I caught the above shot from the train window. When the train finally pulled into Bray, last stop on the line, we still had a walk to get into the center of Bray and my Crossing on the far side. My hope was to climb up to the peak of Bray Head where a cross stood looking over the broad sea. If you look closely you can see it in the next two photos.

A seafront promenade followed the pebbly beach. That peak with the cross looked far.

No question how to find the way. The promenade moved right up the hill at the curve in the coastline. The cross still looked far.

Higher up, people were picnicking, and I got the full impression of what my character Levaen must have felt looking out on that wide sea she had decided to cross. Not in a ship. Not even a big boat. Just a simple currach. The currach in Levaen’s day was a narrow Irish boat with a frame of wood, like hazel rods and brush twigs, covered by animal skins, the raised pointed bow designed to take on the swells of the sea. Sometimes they carried a small sail to use if the wind was fair. Such boats were probably used by Neolithic settlers who crossed to the island long before.

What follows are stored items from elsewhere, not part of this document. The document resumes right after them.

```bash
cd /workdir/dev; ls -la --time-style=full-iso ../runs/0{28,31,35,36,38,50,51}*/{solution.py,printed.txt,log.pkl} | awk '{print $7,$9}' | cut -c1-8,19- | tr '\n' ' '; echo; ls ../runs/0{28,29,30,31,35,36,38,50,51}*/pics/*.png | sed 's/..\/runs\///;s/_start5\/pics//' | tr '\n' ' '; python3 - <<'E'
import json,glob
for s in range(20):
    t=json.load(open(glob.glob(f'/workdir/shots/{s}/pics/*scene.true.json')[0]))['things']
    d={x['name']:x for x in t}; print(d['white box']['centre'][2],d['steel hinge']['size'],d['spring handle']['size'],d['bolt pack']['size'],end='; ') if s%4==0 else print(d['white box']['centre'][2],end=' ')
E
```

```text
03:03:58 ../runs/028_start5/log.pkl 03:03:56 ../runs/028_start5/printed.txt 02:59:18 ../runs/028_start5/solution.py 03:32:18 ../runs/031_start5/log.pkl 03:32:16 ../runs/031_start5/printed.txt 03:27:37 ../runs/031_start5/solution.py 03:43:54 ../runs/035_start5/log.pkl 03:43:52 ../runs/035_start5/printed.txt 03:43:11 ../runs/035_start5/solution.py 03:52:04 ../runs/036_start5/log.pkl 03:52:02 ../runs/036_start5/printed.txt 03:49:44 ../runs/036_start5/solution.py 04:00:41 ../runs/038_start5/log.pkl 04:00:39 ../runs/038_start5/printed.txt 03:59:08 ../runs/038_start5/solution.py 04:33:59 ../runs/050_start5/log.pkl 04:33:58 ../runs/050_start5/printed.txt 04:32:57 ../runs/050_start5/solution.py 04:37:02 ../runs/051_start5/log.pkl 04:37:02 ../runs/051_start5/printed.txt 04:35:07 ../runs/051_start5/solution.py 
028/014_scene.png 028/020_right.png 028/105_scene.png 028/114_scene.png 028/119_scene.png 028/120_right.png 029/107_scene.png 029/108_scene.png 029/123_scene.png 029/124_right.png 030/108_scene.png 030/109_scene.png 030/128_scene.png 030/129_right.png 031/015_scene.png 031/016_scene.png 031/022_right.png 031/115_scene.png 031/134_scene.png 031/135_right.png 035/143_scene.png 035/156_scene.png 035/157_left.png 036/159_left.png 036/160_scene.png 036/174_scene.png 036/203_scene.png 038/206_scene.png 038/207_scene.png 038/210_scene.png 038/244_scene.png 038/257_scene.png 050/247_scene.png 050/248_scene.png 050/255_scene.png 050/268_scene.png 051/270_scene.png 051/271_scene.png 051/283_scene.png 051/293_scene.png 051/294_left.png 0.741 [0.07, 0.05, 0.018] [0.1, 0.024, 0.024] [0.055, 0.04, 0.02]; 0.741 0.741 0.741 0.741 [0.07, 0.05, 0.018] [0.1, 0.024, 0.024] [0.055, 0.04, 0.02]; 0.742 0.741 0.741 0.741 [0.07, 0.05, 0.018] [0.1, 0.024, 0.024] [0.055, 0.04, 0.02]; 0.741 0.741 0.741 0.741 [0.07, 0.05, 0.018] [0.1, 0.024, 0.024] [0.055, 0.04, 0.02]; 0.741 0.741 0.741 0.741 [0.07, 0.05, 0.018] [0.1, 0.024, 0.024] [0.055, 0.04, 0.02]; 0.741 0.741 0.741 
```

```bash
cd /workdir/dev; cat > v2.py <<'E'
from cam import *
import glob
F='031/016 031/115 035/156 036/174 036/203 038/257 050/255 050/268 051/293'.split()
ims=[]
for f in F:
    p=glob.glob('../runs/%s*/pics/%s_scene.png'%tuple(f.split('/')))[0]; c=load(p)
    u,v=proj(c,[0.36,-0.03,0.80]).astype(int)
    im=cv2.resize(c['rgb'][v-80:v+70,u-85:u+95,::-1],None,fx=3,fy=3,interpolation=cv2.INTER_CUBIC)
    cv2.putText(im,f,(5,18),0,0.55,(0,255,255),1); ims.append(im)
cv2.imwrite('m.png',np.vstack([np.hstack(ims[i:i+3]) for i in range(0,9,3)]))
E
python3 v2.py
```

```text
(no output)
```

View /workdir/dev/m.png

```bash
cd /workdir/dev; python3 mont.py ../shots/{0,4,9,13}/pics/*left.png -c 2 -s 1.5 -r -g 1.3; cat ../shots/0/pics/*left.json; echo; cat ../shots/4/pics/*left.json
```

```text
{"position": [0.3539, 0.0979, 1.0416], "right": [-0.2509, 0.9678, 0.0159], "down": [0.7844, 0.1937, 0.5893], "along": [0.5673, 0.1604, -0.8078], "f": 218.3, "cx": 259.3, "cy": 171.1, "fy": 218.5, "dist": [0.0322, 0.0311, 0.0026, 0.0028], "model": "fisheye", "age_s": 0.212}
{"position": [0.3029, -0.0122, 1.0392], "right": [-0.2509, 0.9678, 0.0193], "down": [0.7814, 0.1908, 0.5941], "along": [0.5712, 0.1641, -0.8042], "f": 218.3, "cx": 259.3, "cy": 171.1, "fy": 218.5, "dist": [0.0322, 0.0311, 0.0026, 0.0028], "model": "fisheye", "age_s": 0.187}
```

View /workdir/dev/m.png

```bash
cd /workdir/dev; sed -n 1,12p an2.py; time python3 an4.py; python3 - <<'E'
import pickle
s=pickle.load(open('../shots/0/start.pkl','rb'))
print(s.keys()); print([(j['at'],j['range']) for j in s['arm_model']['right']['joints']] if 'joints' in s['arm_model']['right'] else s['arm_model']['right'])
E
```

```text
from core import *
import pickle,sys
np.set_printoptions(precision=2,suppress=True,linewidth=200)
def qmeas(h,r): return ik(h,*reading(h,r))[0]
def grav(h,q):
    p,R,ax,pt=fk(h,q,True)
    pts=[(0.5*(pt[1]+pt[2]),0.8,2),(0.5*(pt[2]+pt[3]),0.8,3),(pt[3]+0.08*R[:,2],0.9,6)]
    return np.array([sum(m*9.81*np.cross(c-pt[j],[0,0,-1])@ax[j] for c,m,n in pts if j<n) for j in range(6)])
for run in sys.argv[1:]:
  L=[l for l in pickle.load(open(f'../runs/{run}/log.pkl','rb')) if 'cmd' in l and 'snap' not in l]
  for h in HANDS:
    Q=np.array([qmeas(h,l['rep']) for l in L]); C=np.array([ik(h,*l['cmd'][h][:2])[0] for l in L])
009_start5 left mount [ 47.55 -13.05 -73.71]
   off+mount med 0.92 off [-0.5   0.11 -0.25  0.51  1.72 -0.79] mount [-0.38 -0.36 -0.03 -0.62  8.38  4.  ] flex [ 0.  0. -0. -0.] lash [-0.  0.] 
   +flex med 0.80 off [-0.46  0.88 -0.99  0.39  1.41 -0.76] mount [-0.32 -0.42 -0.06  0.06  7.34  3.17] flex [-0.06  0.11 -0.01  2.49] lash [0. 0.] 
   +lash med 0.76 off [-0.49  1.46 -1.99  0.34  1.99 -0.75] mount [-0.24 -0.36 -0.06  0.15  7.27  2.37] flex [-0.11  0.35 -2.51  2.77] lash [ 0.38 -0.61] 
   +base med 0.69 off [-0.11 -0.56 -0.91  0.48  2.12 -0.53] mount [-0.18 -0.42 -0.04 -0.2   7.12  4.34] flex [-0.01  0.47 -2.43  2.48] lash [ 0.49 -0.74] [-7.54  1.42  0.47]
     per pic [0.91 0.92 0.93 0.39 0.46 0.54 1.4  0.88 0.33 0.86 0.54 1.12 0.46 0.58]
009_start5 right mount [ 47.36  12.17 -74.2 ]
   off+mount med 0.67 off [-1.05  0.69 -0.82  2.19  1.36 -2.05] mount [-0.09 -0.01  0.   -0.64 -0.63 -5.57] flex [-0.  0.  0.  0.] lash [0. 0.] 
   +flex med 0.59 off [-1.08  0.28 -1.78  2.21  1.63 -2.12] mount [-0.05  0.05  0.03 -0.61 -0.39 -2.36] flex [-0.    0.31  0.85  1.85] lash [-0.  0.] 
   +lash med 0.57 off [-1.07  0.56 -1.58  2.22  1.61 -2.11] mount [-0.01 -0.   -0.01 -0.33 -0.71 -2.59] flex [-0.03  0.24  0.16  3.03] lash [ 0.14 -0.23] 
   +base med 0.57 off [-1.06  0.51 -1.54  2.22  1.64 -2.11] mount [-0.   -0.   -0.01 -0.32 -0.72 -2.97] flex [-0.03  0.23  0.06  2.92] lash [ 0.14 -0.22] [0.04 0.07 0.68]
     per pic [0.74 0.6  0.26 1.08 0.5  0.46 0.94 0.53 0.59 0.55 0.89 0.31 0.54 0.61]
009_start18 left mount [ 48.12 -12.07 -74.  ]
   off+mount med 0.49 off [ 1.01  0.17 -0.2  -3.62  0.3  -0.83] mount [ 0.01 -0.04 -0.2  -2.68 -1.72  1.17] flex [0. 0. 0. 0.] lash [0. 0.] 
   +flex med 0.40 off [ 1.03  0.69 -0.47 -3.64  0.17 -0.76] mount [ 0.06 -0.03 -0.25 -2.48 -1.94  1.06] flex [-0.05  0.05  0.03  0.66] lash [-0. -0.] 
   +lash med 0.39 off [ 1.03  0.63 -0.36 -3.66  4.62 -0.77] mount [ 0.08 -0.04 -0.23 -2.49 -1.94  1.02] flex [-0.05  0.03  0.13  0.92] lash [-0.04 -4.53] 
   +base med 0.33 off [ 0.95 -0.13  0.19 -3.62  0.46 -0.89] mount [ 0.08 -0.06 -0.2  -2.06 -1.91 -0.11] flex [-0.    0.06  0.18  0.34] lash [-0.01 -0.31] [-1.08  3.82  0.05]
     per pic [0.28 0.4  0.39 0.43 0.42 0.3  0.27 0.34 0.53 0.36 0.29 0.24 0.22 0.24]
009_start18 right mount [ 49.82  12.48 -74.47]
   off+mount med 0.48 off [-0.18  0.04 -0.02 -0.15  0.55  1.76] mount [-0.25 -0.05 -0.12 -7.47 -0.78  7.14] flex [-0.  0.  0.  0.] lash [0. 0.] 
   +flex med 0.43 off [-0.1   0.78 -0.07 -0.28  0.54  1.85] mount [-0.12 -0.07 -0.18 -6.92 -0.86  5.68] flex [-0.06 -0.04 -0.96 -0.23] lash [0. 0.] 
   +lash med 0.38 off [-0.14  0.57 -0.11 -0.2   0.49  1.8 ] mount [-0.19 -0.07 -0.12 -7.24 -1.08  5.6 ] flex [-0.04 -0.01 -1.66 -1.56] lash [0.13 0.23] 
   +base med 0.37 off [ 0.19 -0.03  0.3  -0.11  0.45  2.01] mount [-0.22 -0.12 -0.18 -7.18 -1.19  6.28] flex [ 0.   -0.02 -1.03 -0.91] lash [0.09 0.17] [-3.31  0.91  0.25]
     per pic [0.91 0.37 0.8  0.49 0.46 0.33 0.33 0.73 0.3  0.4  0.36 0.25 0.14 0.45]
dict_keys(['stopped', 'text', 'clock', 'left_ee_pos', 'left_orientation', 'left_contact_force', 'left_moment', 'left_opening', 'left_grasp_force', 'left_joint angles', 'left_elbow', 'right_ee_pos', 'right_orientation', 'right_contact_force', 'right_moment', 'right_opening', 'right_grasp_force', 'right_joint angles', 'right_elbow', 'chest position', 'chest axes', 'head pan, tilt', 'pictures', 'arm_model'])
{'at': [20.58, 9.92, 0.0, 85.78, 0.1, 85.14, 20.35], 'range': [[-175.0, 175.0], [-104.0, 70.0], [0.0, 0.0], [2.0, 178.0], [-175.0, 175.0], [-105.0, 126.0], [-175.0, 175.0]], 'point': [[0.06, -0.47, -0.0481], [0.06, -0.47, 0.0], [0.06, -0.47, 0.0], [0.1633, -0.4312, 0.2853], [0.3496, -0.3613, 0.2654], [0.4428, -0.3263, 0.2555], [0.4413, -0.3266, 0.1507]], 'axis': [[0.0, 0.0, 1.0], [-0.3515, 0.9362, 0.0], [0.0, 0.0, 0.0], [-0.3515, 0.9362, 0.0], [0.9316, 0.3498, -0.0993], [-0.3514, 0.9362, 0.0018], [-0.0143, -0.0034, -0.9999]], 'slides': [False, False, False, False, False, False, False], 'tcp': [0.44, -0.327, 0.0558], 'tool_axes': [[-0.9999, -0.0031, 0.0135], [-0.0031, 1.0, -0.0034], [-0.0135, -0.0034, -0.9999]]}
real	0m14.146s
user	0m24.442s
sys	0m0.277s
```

These hardy craft are still used today, but usually with wooden frames covered in canvas.

Just beside the green area shown in the previous photo I found this cove that fit my description, with a little rewording. Modern influences had no doubt changed it but this offered the impression of what might have been.

There was still the high point where that cross stood. Did I really need to go up there when I already had the feel of the place? I had worn my new running/walking shoes for this, and I found a staircase leading up in the right direction. Stairs and more stairs, and steep paths. I wasn’t even sure they led to that peak, but I supposed they must. I kept climbing.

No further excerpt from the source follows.